Время тянется, словно жевательная резинка. Время учит смирению. Я уже не трепыхаюсь в ловушке чужого разума, я стал покорным. Мой собственный разум заволакивает молочный туман безразличия. И мне становится почти все равно, смогу ли я когда-либо подчинить себе это тело. И я боюсь, что это безразличие меня убьет. И тогда я вызываю в своей памяти свои самые болезненные воспоминания, снова и снова. Боль отрезвляет. Жажда мести не дает забыть. Эта своеобразная шоковая терапия действительно помогает, правда, ненадолго. Но я готов уцепиться за что угодно, чтобы сохранить себя.
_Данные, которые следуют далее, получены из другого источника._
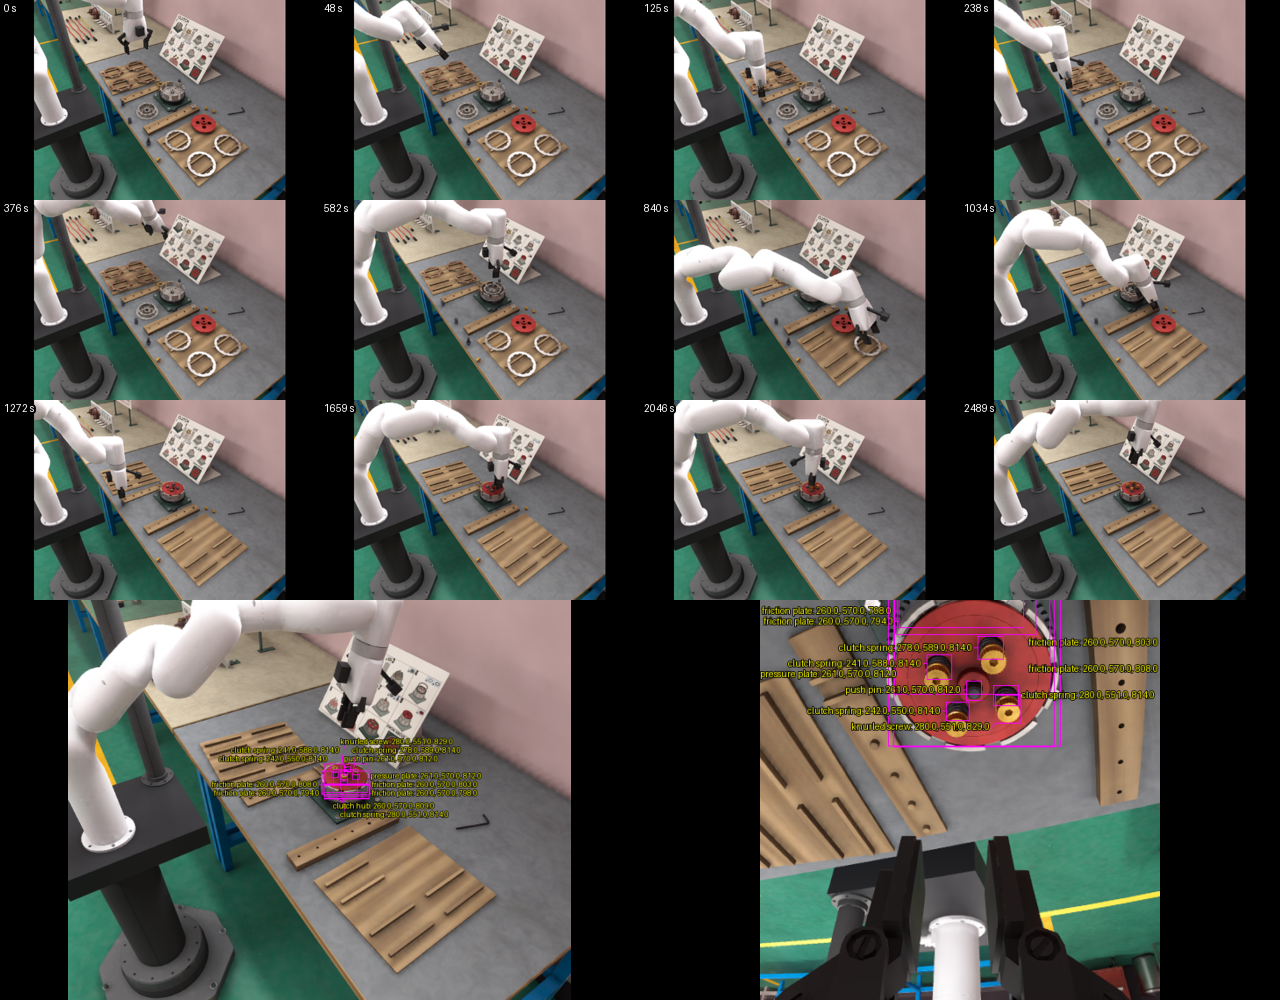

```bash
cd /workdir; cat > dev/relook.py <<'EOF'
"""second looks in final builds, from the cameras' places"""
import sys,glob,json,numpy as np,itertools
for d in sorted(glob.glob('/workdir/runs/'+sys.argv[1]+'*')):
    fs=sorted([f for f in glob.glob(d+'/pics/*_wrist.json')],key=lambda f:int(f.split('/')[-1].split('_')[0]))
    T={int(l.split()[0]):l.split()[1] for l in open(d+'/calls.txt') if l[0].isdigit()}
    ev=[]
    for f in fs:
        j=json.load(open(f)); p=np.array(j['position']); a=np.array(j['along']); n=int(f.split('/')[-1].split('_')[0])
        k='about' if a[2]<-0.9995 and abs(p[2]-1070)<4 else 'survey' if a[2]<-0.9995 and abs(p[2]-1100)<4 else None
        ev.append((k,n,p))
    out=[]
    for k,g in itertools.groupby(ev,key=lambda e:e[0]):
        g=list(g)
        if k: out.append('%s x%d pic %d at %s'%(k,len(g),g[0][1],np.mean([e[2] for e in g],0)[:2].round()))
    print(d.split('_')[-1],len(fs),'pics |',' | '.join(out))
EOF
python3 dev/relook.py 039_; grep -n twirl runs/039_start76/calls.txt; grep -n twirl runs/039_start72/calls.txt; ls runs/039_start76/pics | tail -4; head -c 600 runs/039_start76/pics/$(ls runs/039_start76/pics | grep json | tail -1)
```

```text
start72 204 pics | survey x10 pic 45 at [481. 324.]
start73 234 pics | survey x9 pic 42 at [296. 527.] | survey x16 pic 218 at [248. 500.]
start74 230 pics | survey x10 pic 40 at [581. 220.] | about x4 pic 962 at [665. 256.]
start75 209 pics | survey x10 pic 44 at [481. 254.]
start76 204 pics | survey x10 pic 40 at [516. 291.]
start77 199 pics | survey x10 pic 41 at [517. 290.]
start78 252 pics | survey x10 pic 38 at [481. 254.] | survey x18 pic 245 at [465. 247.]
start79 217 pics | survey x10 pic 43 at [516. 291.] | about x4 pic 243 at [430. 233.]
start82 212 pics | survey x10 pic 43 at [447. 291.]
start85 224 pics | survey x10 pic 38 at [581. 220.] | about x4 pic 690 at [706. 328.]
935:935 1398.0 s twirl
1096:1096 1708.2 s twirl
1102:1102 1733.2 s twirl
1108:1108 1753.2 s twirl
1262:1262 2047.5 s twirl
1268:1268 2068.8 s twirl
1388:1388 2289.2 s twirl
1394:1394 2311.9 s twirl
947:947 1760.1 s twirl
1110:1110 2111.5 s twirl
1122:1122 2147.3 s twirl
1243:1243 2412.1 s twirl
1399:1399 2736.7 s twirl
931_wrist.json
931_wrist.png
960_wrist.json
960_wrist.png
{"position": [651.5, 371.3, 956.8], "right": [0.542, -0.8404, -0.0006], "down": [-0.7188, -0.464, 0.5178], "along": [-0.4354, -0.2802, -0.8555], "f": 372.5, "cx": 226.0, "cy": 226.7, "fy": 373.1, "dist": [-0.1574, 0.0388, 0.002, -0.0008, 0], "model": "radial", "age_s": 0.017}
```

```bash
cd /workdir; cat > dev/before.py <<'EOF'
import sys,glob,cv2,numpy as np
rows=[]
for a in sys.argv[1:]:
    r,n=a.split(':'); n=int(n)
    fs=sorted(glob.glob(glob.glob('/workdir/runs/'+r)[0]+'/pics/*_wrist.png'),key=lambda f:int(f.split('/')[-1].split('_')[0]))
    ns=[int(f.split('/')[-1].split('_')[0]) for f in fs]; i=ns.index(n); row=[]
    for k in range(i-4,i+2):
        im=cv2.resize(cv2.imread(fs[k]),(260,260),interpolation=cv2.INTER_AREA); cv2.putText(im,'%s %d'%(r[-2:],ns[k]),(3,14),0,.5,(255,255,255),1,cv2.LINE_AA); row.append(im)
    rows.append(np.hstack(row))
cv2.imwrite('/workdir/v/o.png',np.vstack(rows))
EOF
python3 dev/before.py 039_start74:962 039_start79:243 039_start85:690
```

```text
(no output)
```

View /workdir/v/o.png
Долгие годы войны, полные ужаса и отчаяния, напрочь вытеснили из моей памяти воспоминания о Дурслях. Я и забыл, каковы мои родственники на самом деле. Что ж, теперь у меня есть превосходная возможность вспомнить это в полной мере. Думаю, в «той жизни» мне еще сильно повезло, что мои самые ранние воспоминания о жизни у родственников забылись. Мысль о том, что я с самого детства был полностью самостоятелен, а Дурсли не принимали в моей жизни никакого участия, плотно угнездилась в моем сознании. Я даже не рассматривал других вариантов. Я и забыл, что человек по определению не может быть хоть сколько-нибудь самостоятельным, когда ему всего год. Наиболее подходящее определение моих ощущений: это все было в высшей степени… унизительно. Кормление из бутылочки, купание, смена памперсов… Конечно, сохранить остатки гордости мне отчасти помогал тот факт, что тело, в котором я находился, не было полностью моим, поэтому я был в большей степени сторонним наблюдателем. Но Мерлин, иногда мне было так стыдно за свой собственный безостановочный рев! Тетя Петунья ходила по дому бледной тенью, потому что мои нескончаемые крики служили катализатором истерик Дадли, а он уже в том возрасте отличался редкостным своенравием. Дядя, проводил на работе все время с утра до ночи, и, казалось, с большим удовольствием и заночевал бы там, если бы это избавило его от детских воплей.
В общем, жизнь на Тисовой улице нельзя было назвать мирной. Глядя в полыхающие неприязнью глаза тети Петуньи, когда она подносила ко мне бутылочку с детским питанием, а я орал и выбивал ее из рук, я начинал понимать, откуда берет свои истоки лютая ненависть обитателей дома номер четыре по Тисовой улице к своему племяннику. Плюс, мы все были слишком целеустремленными, чтобы мирно сосуществовать друг с другом. Дадли боролся за всеобщее внимание и немедленное исполнение своих желаний, дядя Вернон боролся с мигренью, тетя Петунья боролась с бесконечными памперсами, ну а я… Я боролся за то, чтобы просто сохранить самого себя.